共働きを否定する義母
家族で義実家を訪れたときのこと、待ちかねていたように義母が現れ「あなた、まだ仕事辞めてないの?」「家事も育児も中途半端になるくらいなら、仕事なんて辞めたらいいのに!」と、また私を責めてきました。夫はいつも義母の前では私をフォローしてくれません。
帰りの車の中で謝罪してきた夫に、私は「お義母さんの前でフォローしてほしい」と伝えました。しかし、夫は「母さんは世間知らずなんだよ」「俺がお前の気持ち、ちゃんとわかってるからさ。そんな怒んなよ!」と、まともに取り合ってくれませんでした。
夫が手作りを強要するように…
しかし、口ではそう言っていた夫も、次第に義母の考えに染まっていったのか、以前は私の味方だったはずが、変わり始めたのです。

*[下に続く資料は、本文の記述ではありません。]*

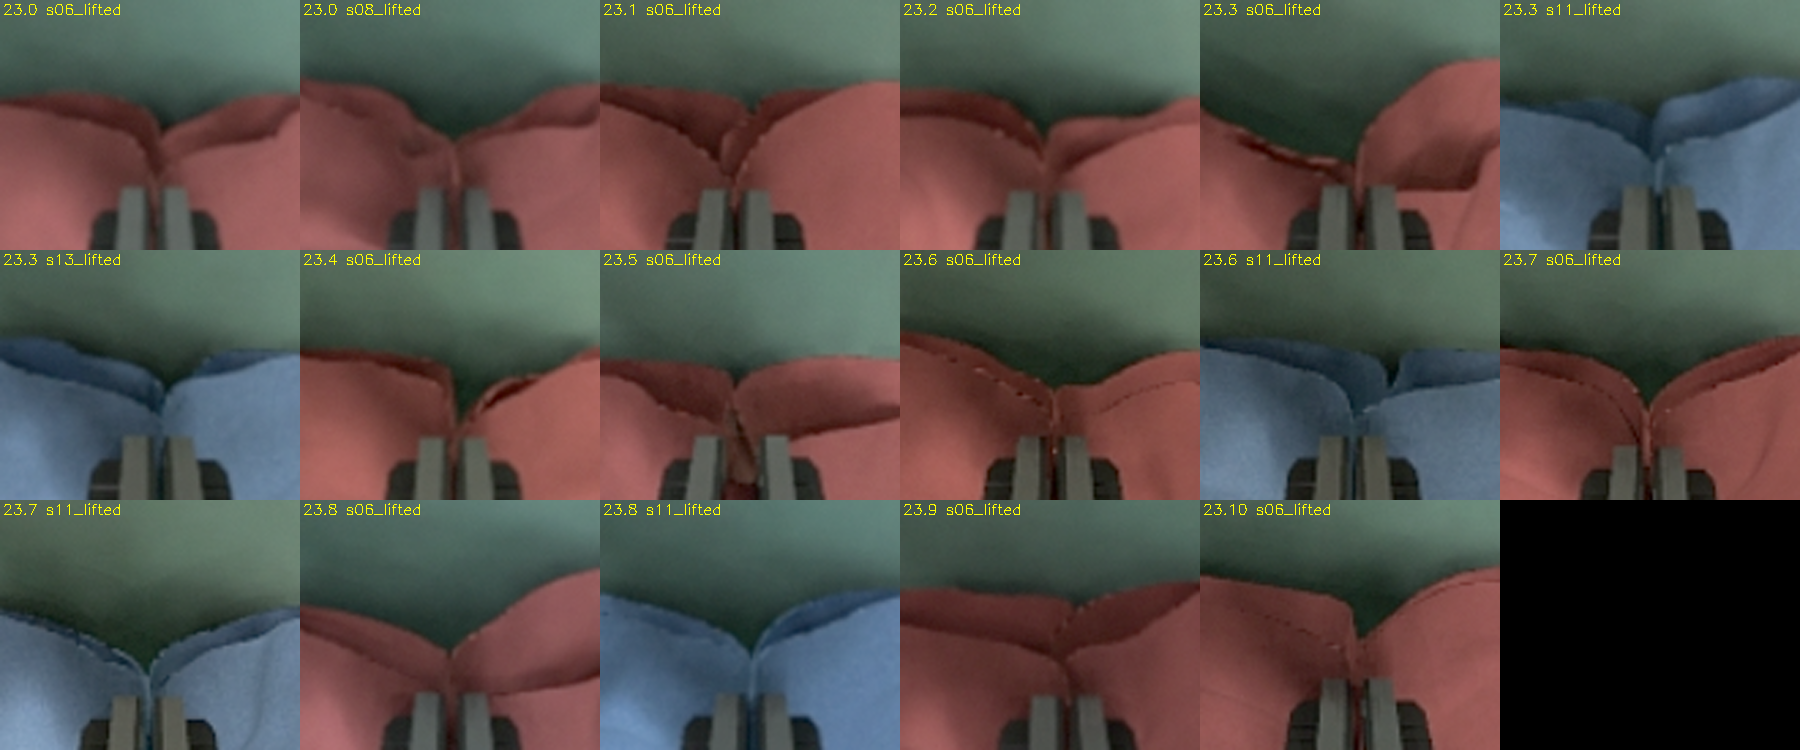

ある日、夫が「上司の奥さんから」と、手作りの巾着袋と髪飾りを娘に持って帰ってきました。完成度の高いハンドメイド品に感動した夫は「手作りしたほうが愛情たっぷりじゃん!」「既製品はダメだ! お前も手芸とか始めろよ!」と言い出しました。その言い方は、まるで「女は家で手仕事をしてこそ」という義母の主張そのものでした。
さらに数日後、昼食に市販のパンでサンドイッチとサラダを用意すると、「上司の奥さんはパンも自分で焼くし、野菜も庭で育ててるんだってさ!」と、また比較を始めました。そして厳しい口調で「お前もホームベーカリーでパンを作れよ!」「野菜はベランダで家庭菜園しろよ!」「なんで同じ女なのにこんなに違うわけ?」と私を否定してきたのです。
あれほど「お前の気持ちはわかってるから」と言っていた夫が、今や義母とまったく同じ考え方で私を責めるようになり、私は戸惑いを隠せませんでした。
冷凍食品を「手作り」と勘違いする夫
好き放題言いたいことだけ言って、そのまま出かけてしまった夫に嫌気がさした私は、ある反撃を思いつきました。
その日の夜、私が娘と夕食を食べていると、酔っぱらった夫が帰宅。
「ハンバーグを作ったけど、食べる?」と尋ねると、「お〜食べる食べる!」と上機嫌な夫。
そして食卓のハンバーグを一口食べて、「やっぱり手作りの料理はうまいな~! 俺にガツンと言われて反省したか」と得意げに言いました。
「それ、有名なメーカーの冷凍食品だけど?」
私が冷静にそう言うと、夫は「なんだと!? 」と怒り始めました。
手料理と冷凍食品の違いもわからないくせいに、やたらと手作りを強要する夫。もう愛想が尽きました。
私は「はい、これプレゼント♡」と、記入済みの離婚届を渡しました。手作りの強要だけでなく、私に隠れてパチンコで散財している夫にもう我慢できなかったのです。
思いやりのないダメ夫を成敗
夫はそこでやっと事の重大さを理解したようでしたが、「冗談だろ」「俺が悪かった、もう手作りとか言わないから!」と慌てて私を引き留めようとしました。 「母さんも、この前は言い過ぎたって反省してたし……」などと義母の話まで持ち出してきましたが、どうせその場しのぎの嘘でしょう。私の決意は変わりませんでした。
私は娘を連れて家を出て、すぐに弁護士に相談しました。
離婚に向けての話し合いを進めていくうち、夫が家計のお金だけでなく、私個人のお金(独身時代の貯金)まで使い込んでいたことが明らかになったのです。
使い込みの証拠と、これまで私が日記に記録していたモラハラな言動を弁護士から突きつけられ、夫は抵抗を諦めて離婚に応じました。
私は夫に使い込んだ貯金の返還と、毎月の養育費の支払いを要求し、離婚が成立。私の名義で契約していた賃貸マンションも解約し、元夫は退去していきました。彼が今どこでどうしているか、私は知りません。
一方で私は、離婚後さらに仕事に打ち込み、昇進を果たしました。今は実家で両親にサポートしてもらいながら、娘と穏やかな生活を送っています。
今回の経験で、夫婦関係はお互いの理解と協力が不可欠だと痛感しました。相手にないものばかりを求めると、信頼関係は簡単に崩れてしまいます。これからは、娘と二人、お互いを思いやりながら新たな人生を歩んでいきたいと思っています。
※本記事は、実際の体験談をもとに作成しています。取材対象者の個人が特定されないよう固有名詞などに変更を加えながら構成しています。